Mit dem Buch kann ich meine Ansichten öffentlich machen.

War es für Sie auch eine Motivation, Ihre politischen Ansichten mit dem Buch transportieren zu können?
Staub: Das ist sicher einer der Hauptgründe. Während Jahren konnte ich nicht mehr publizieren, da ich kein entsprechendes Gefäss gefunden habe, wo meine Beiträge abgedruckt worden wären. Insofern war dies meine einzige Möglichkeit, meine Ansichten öffentlich zu machen.

Sie sind ein politisch "Bewegter", wollen Sie mit Ihrem Buch auch etwas bewegen? Steht der Politikaktivist oder der Schriftsteller im Vordergrund?
Staub: Der Schriftsteller. Es geht mir nicht darum, auf politischer Ebene direkt etwas zu bewegen. Aber wenn ich bei den Leserinnen und Lesern etwas auslösen kann, damit sie sich Gedanken machen und sich vielleicht sogar engagieren, dann hat das Buch sein Ziel erreicht.

Der Schauplatz ihres Romans ist Olten. Welche Beziehungen haben Sie zu ihrer Heimatregion?
Staub: Ich habe das Buch in Olten geschrieben, in Biel wohne ich erst seit kurzem. Die Wahl für den Schauplatz ist auf Olten gefallen, weil ich mich auskenne. Die Geschichte als solche hätte überall spielen können. Ich habe aber keinen Grund gesehen, weshalb sie nicht in Olten spielen sollte. Selbst auf die Gefahr hin, dass man mich als Provinzler titulieren wird.

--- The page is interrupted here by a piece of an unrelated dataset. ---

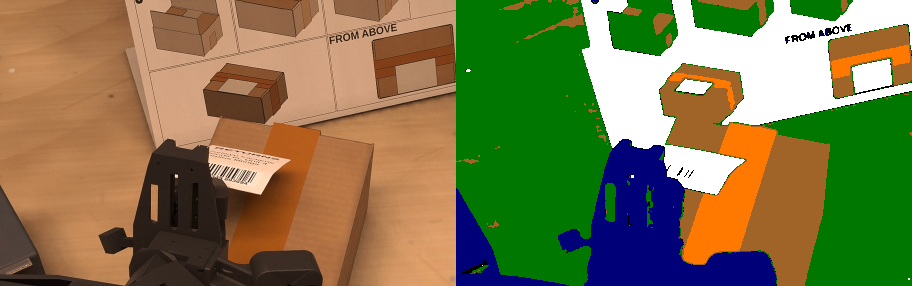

Sie werden als "neuer Oltner Autor" gehandelt. Haben Sie denn schon ein weiteres Buch in Planung?
Staub: Ich habe tatsächlich ein zweites Buch in Arbeit. Und weitere Bücher wären natürlich schon das Ziel. Aber zuerst will ich mal abwarten, ob ich mit "Hudere-Waser" ein Publikum finde.

Ist Ihr nächstes Buch wieder ein Krimi?
Staub: Es ist noch mehr ein Krimi als der Erste. Über den Inhalt aber will ich noch nichts sagen. Nur so viel: Im nächsten Buch wird es auch einen Toten geben (lacht).